Gathered at one edge of it was a group of men, many of whom he had seen before. Bowers was there, with his evil, black-browed face. The same pallid hopheads who had accompanied Van from Blackwell’s. The man they called “Doc,” with his glittering glasses and his thinning hair that made his high forehead taper up in devil’s horns. And Blackie Guido, looking out of place with his fine clothes in this motley gathering, except that his face was stamped with criminality like the faces of the rest.
Others moved into Van’s line of vision as he watched, gunmen and human gorillas with the build of riverfront thugs. A man with a depraved face and long spiderlike arms who looked as if he might have been the monster who had strangled Mrs. Tyler.

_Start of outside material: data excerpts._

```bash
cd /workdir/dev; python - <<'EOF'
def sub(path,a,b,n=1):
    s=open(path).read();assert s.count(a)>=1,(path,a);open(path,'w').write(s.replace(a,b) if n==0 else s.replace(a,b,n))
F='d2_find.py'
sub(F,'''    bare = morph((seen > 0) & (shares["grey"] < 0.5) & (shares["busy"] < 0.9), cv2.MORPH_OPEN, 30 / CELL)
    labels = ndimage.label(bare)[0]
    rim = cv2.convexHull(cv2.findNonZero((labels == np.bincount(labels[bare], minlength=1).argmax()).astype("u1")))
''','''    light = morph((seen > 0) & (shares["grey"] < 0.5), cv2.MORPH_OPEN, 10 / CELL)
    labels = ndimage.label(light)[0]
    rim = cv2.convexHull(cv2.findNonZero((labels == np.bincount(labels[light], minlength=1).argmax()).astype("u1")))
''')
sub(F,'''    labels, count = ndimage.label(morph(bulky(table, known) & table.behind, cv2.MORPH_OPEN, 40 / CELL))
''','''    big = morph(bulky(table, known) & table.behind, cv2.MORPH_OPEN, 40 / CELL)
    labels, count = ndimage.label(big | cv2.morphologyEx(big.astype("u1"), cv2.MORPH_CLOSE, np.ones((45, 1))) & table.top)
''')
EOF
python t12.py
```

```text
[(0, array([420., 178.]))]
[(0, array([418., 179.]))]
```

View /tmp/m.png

Van watched lynx-eyed, and sensed that something was about to happen. He had arrived just in time apparently. For Blackie Guido looked at his watch, then said to Bowers in a voice that Van could hear distinctly:
“Get your men out of here and keep ‘em out. Go into the billiard room. I’ll come in when I’m through. I gotta talk to the Chief. And remember – I ain’t saying he won’t raise hell at what happened in the garage.”
BOWERS’S ugly face looked scared suddenly. “I don’t get it, Blackie. How can you talk to the Chief here? The door to the furnace room’s bolted shut. All the windows are nailed. You say you’re gonna lock yourself in. Where does the Chief come from? Is he really comin’ himself, or does he just call you?”
“Beat it!” said Blackie. “Scram! And you better start worryin’ about what’s gonna happen to you.”
Bowers shuffled off toward the door into the next chamber, beckoning the others with him. Van saw them dart half curious, half fearful glances at Blackie Guido, as though he had some sort of supernatural powers. And Guido seemed to take a grim satisfaction in the knowledge that he was being mystifying. He looked at his watch again.
“One forty-five,” he snapped. “The Chief is due in five minutes; scram, all of you.”
He strode after them, locked the door into the billiard room, then Van saw him go to the wall. He reached down behind a piece of loose molding, did something that Van couldn’t quite fathom. After this he came and sat down in a chair directly in front of the pool. Van felt his own scalp grow tight when he saw that Guido was staring fixedly down at the black, oily water. What did it mean?
In five minutes Van got his answer. The pool’s surface grew strangely agitated. Sluggish bubbles came up as though some hellish devil’s brew were being concocted. And then water broke around the black, monste-like dome of a man’s helmeted head. Van saw outlines of a diving suit below the helmet. He knew in that instant of frozen wonder that he was looking at the Chief!
CHAPTER XIII
THE CHIEF’S ORDERS
HERE was the unknown being whose crafty brain had already arranged three murders and attempted two others! Here was the killer who prefaced death with music, whose wax manikins with their tinkling tunes led men and women to their graves in a Danse Macabre.